Pero Ricardito Blanco era demasiado vivo como para no hacerse el tonto. ¿Qué mierda sabía él de literatura y de libros? Nada. Lástima ese título tan guapo: Asesinato en familia, que se le había regalado enterito el Maestro en sus borracheras. ¿O sino Incesto y crimen o Todos en la misma cama? No, no, no. Asesinato en familia. Divino, divino. Y pensar que no lo escribiría jamás por falta de huevos y de corazón. El estaba seguro que el Procónsul, sin embargo, no tenía que ver con aquel atolladero de mierda en el que lo querían meter. No, ni mierda, nada que ver. Eran cosas de Siete Puñales y de su viceministro de Seguridad. A la puta, sin duda. Eran cosas del Gato López y de su amigo, el Panameño. El Procónsul tenía las manos limpias. Qué lástima. Pero por lo que potis había dejado aquellas versiones bien grabaditas en su estudio privado, en videocasete. Por lo que potis, por si las moscas, por si aca... Tan bonito título y nunca lo iba a escribir, él, que era un gacetillero nato. Nato e innato. Un culiador nato. Por delante y por detrás, por derecho y por revés.
Pero esta noche el Colegio de Periodistas, la Presidencia de la República y el Ministerio de Cultura lo homenajearían con el premio nacional de periodismo.
Desde que empezó a estudiar –para ser gacetillero– pensó en ganarlo. Más bien pensaba, con esa soterrada soberbia que emergía de su interior, que la decisión se había postergado excesivamente y seguro que por razones políticas. Ya había ganado varios premios e incluso el del “sacro colegio de gacetilleros” y uno de la Sociedad Interamericana de Prensa (SIP) por sus crónicas juveniles. Pero no tenía la medalla al mejor periodista del año, sino hasta ahora.
Sabía perfectamente que era el Procónsul, su íntimo “enemigo” y Presidente de la República, quien había presionado para lograr la decisión de sus colegas, pero sobradamente lo merecía.

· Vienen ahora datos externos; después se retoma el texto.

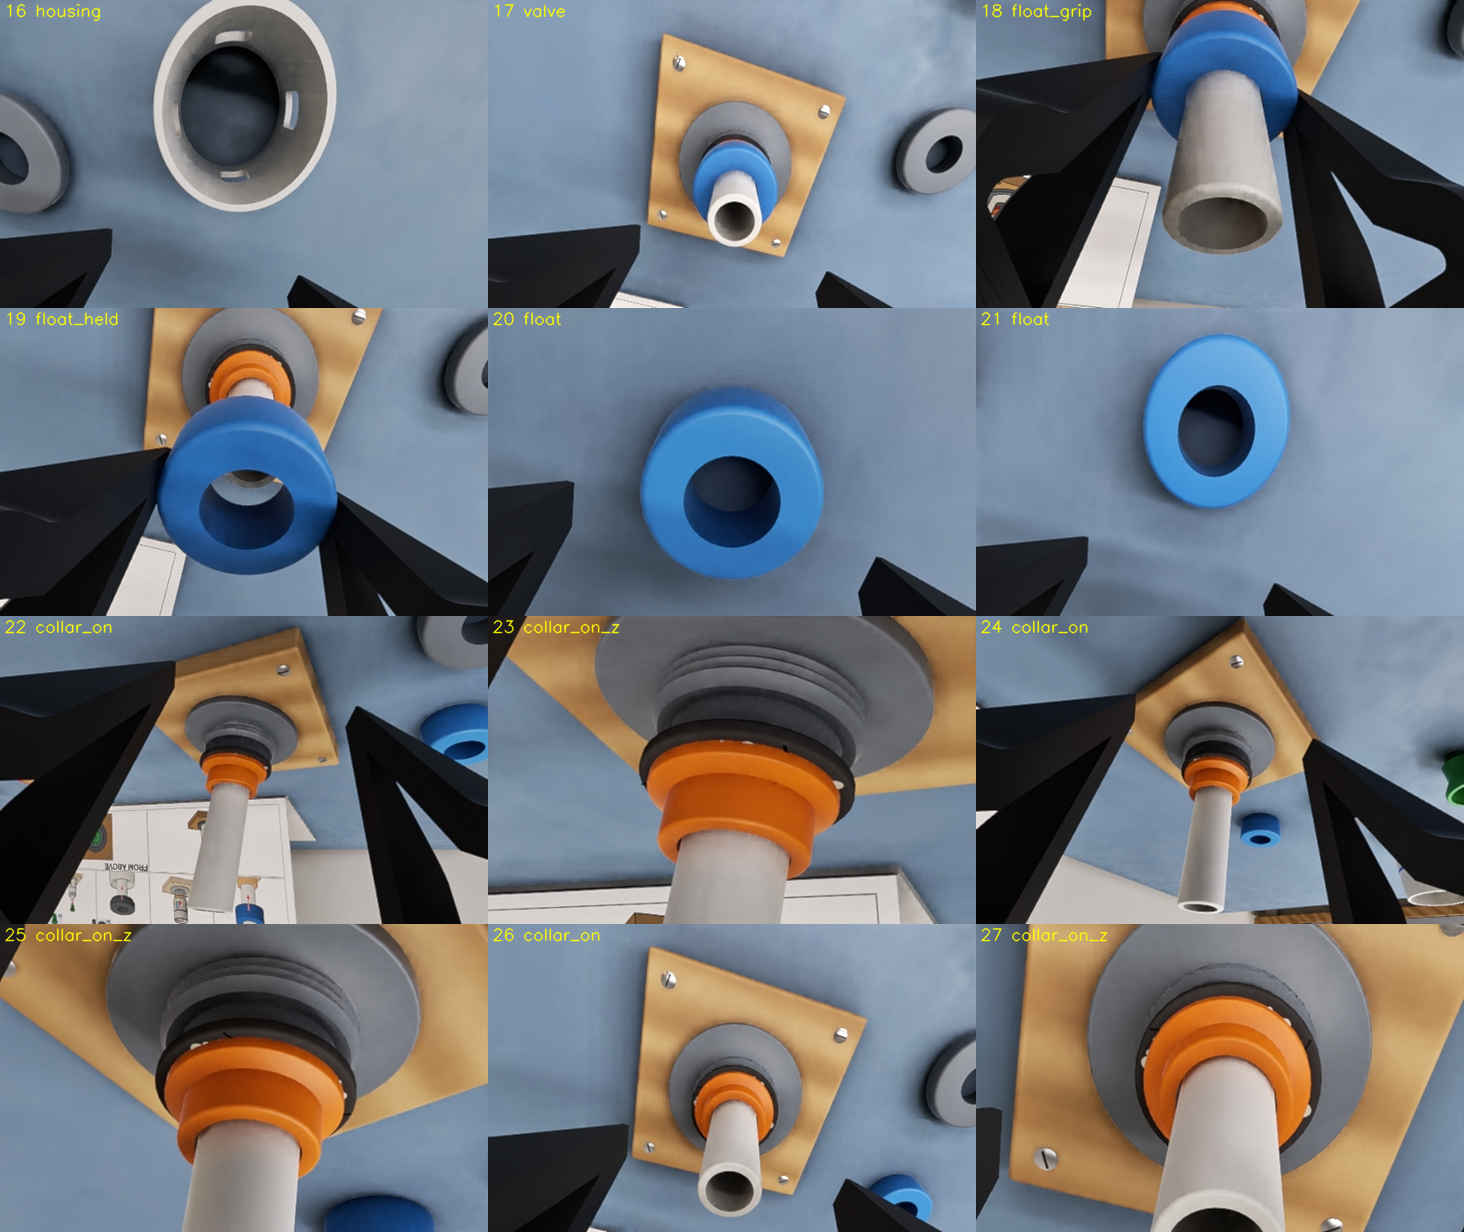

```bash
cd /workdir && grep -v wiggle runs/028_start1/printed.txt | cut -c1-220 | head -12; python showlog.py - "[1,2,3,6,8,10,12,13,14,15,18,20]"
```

—El Procónsul lo que quiere es comprarme. Muy bien. Yo valgo mucho más –decía Blanco en privado con los ojos brillantes de ironía y, a la vez, de codicia. La certeza de “valer mucho más” no estaba en discusión, por algo sus colegas no lo soportaban e intentaron ningunearlo por todos los medios posibles hasta que ya no les quedó más remedio que aceptar “mi peso en oro”, como él mismo decía. Sí, Ricardito Blanco valía mucho más.
Durante su último viaje a Nueva York había escogido especialmente unos zapatos Florsheim. Una corbata de seda, Dior, que había esperado, hasta pasar de moda, varios años en su closet. Pero en su última visita a Nueva York fue a Saks Fifth Avenue por un “ajuar” completo. Como si fuera una novia que busca su vestido blanco de raso, adquirió, como lo había querido hacer siempre, dos docenas de camisas blancas, con su monograma, RB, y un par de gemelos de oro, para abrochar los puños de las camisas, con el mismo símbolo.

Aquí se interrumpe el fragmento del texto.